Product is changing everything. I once heard content is king, but product is queen, and I really agree with that.

Luciana Cardoso, Chief Product Owner, Estadão

93% executives recognize the importance of product roles

Newsrooms now need product thinking and product managers to attract and retain readers with innovative and timely products that address their needs. “In the era of the personal news cycle— where abundant information and constant connectivity gives each individual control of her news consumption—our news products must be good and targeted to succeed,” wrote Jeff Sonderman in an American Press Institute whitepaper on product development. 

“They must know who their users are, what they need, how they need it and deliver a satisfying experience. That is what a product manager does. And increasingly this role, which has long been a staple of the tech world, is emerging in news organizations.”

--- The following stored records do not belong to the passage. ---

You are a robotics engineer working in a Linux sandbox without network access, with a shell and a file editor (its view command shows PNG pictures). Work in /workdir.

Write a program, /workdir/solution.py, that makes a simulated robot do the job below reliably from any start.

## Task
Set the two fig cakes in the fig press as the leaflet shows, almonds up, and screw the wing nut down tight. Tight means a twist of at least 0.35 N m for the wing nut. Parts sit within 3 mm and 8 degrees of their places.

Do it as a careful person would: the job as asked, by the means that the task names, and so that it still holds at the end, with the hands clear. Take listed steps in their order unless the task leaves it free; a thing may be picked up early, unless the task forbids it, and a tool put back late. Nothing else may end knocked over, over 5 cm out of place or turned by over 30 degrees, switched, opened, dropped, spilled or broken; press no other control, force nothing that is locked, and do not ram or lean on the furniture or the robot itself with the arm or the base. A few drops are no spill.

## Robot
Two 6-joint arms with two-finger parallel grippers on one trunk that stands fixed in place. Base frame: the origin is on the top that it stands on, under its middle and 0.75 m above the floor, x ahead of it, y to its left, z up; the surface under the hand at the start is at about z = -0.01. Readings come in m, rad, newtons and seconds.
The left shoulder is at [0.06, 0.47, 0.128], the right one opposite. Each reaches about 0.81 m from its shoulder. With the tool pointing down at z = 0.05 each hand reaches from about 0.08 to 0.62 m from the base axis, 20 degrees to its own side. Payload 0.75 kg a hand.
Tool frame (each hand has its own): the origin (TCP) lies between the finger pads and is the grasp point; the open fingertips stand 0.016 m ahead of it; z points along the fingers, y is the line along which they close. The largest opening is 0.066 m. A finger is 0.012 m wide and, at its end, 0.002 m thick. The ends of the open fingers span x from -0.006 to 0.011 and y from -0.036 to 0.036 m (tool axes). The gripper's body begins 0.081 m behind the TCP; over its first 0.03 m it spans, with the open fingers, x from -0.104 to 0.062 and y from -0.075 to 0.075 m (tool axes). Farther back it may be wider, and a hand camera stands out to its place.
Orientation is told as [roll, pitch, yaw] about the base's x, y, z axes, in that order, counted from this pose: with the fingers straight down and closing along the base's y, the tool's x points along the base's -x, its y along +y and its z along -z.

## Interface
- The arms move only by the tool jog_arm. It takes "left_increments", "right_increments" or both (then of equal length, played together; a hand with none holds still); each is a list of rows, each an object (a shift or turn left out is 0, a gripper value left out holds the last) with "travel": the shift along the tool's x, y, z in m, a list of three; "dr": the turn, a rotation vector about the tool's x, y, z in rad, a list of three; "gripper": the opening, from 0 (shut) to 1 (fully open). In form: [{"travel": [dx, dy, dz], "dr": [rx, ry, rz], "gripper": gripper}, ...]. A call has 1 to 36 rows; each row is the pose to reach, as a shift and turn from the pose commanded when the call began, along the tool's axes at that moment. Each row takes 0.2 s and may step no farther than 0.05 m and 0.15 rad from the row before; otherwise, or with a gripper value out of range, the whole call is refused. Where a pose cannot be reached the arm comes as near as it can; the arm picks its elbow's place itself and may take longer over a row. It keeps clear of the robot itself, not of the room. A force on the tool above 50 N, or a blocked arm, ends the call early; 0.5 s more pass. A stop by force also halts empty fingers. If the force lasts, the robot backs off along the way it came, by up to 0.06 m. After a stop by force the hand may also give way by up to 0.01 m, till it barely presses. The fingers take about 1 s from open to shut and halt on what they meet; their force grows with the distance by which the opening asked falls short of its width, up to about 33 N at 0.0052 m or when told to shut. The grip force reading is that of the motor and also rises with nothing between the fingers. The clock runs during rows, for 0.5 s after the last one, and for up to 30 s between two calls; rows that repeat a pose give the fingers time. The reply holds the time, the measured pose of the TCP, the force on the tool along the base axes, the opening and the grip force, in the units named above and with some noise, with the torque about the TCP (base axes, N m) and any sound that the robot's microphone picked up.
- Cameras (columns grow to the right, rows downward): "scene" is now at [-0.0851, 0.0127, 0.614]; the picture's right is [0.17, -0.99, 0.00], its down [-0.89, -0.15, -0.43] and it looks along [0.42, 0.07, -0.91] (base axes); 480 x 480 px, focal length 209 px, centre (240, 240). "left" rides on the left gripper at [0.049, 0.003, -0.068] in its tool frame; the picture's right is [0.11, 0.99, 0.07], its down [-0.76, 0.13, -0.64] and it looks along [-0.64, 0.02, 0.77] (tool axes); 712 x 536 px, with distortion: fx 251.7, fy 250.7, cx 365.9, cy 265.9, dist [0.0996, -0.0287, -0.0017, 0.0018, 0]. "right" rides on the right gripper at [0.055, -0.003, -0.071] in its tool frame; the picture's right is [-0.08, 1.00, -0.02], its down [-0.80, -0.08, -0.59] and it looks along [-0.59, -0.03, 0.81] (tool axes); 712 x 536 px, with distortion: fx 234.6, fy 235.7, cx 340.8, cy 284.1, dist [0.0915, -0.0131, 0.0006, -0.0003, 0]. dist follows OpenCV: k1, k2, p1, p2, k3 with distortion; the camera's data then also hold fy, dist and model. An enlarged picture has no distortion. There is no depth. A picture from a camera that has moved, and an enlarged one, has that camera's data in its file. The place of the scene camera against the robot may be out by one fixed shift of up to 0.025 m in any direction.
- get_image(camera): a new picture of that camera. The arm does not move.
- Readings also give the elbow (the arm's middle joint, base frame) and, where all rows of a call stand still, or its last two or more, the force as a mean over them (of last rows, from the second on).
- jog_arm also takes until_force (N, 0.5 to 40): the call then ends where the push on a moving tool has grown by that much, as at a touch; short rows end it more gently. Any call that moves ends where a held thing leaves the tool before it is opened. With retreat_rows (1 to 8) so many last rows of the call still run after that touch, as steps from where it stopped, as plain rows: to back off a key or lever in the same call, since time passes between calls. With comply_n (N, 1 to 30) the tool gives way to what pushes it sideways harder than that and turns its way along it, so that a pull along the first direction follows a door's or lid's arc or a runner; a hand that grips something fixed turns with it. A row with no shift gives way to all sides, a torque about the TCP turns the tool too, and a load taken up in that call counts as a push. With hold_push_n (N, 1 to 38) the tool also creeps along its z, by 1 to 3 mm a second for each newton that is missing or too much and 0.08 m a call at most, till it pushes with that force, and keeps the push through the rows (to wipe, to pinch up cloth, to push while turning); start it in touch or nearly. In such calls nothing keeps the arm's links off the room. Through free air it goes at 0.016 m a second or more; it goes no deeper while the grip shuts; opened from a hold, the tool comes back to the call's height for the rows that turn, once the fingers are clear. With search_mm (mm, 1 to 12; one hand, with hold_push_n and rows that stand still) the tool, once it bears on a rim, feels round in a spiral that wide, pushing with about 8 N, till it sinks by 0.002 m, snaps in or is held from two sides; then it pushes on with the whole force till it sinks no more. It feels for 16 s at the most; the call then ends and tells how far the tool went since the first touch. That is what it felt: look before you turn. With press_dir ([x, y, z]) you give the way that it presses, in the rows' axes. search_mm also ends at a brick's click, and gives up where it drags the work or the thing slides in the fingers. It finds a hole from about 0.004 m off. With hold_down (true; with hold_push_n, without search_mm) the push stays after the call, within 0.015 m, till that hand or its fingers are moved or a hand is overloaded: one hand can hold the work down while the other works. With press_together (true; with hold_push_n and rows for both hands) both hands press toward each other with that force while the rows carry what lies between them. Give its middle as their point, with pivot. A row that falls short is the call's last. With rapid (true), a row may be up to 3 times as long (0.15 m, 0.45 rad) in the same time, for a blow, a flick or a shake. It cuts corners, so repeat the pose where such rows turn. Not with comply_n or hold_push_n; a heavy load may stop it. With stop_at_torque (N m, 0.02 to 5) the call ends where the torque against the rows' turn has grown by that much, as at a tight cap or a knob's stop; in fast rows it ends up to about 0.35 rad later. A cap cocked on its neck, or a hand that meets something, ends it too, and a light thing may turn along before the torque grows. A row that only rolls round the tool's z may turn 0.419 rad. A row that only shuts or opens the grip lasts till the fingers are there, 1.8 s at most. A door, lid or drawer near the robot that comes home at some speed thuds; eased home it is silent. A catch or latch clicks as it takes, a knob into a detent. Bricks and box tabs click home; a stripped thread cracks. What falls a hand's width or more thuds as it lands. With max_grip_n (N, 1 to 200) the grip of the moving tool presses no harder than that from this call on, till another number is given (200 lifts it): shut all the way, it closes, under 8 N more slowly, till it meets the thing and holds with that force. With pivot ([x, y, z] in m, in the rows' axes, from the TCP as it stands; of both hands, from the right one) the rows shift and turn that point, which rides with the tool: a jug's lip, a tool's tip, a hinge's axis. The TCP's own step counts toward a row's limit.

93% of news executives surveyed for Reuters Institute’s Journalism, media, and technology trends and predictions report for 2021, recognized the importance of product roles. However, 54% thought those doing the job often lack the right skills and 43% believed it is well understood.

FIPP’s latest Innovation in Media report dives deep into this area and presents actionable insights on how publishers can instill product thinking across their organizations and build effective product teams. “Most people at legacy media organizations tend to think of news as just the articles or video packages they produce day-to-day,” the report states. “Product managers have to think about the whole experience of the user — what they should get from that news and how they want to consume it.” 

“Spur a fundamental culture change within the newsroom”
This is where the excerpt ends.